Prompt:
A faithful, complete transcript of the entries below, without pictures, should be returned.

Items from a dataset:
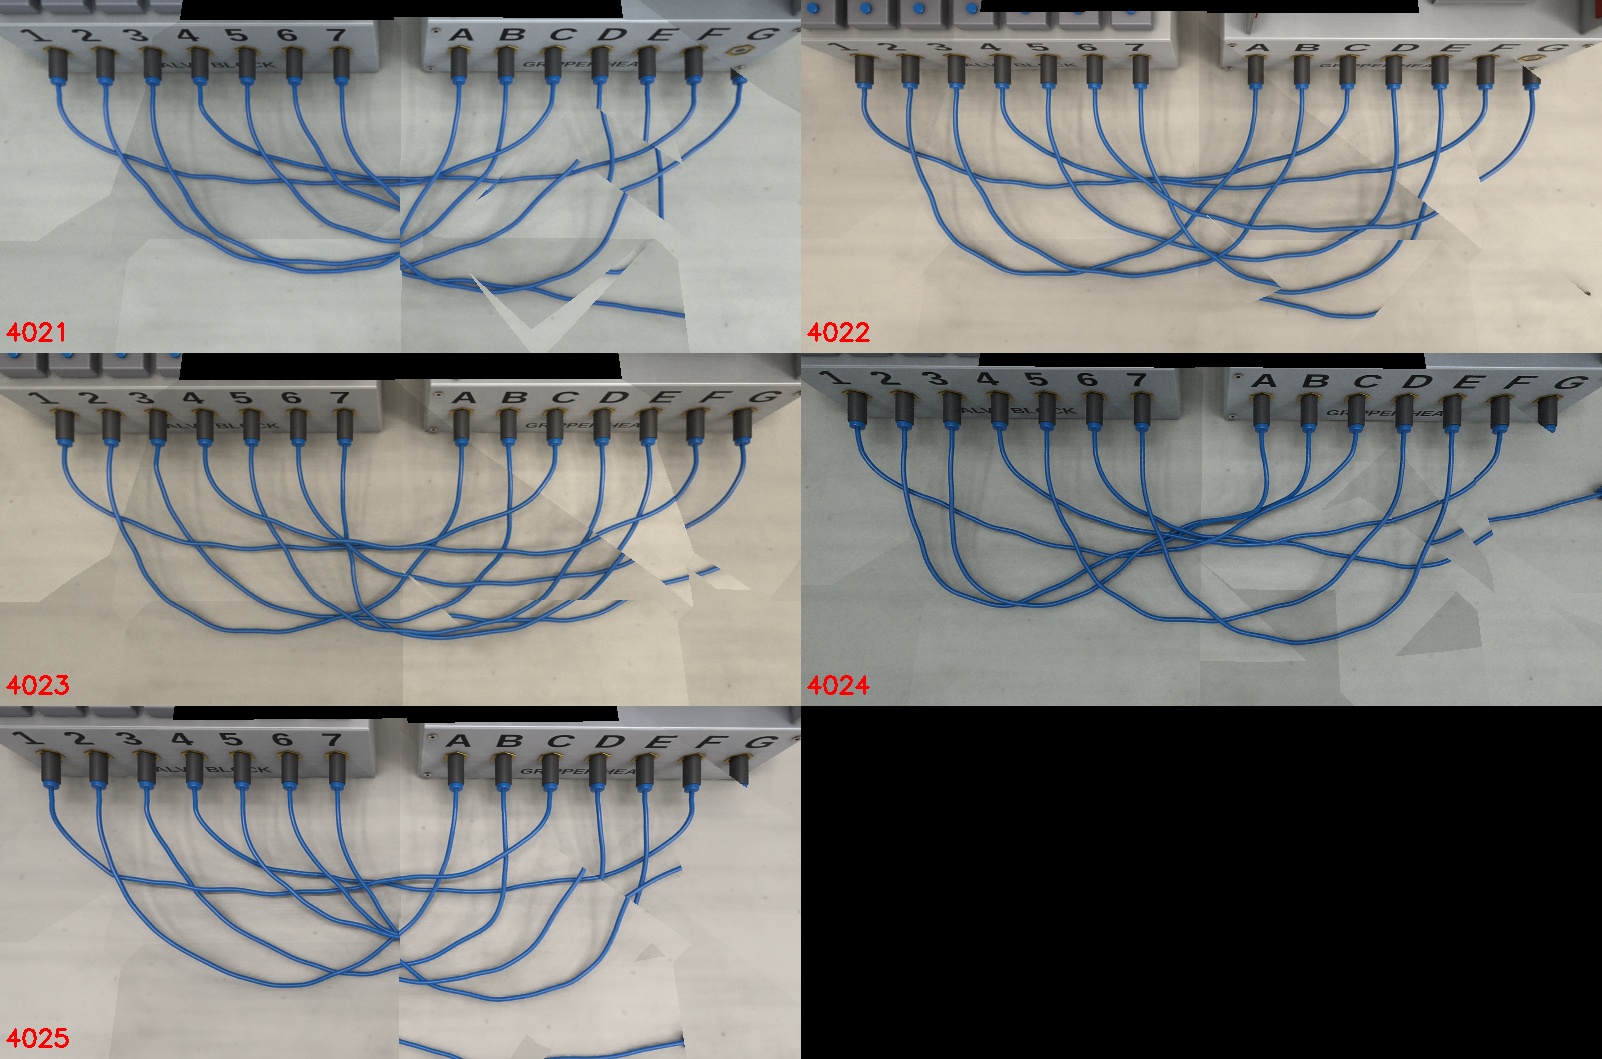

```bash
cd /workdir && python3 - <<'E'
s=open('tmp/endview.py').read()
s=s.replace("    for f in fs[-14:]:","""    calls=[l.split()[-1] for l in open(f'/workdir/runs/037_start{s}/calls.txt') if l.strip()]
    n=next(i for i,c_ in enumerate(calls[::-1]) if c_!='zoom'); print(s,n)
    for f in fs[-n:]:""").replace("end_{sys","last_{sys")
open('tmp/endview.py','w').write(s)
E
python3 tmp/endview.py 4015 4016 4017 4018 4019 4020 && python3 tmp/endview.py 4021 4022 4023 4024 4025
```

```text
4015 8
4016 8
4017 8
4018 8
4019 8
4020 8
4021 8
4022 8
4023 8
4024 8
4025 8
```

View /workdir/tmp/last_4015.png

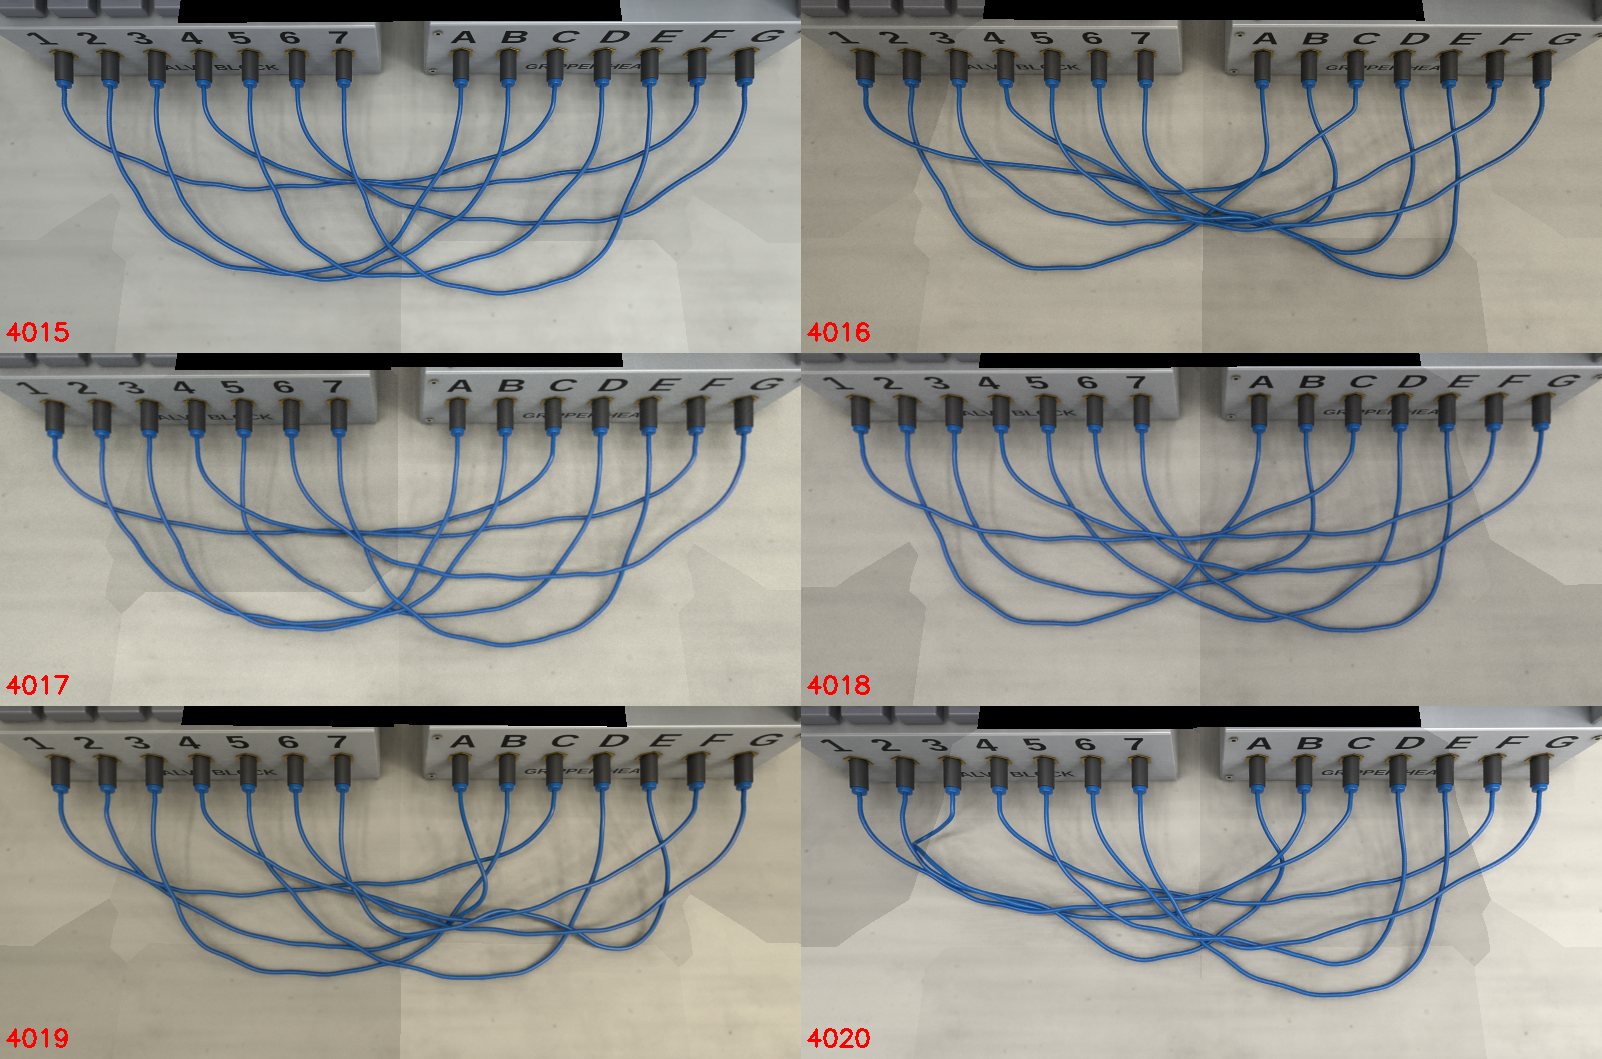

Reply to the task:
```bash
cd /workdir && python3 - <<'E'
s=open('tmp/endview.py').read()
s=s.replace("    for f in fs[-14:]:","""    calls=[l.split()[-1] for l in open(f'/workdir/runs/037_start{s}/calls.txt') if l.strip()]
    n=next(i for i,c_ in enumerate(calls[::-1]) if c_!='zoom'); print(s,n)
    for f in fs[-n:]:""").replace("end_{sys","last_{sys")
open('tmp/endview.py','w').write(s)
E
python3 tmp/endview.py 4015 4016 4017 4018 4019 4020 && python3 tmp/endview.py 4021 4022 4023 4024 4025
```

```text
4015 8
4016 8
4017 8
4018 8
4019 8
4020 8
4021 8
4022 8
4023 8
4024 8
4025 8
```

View /workdir/tmp/last_4015.png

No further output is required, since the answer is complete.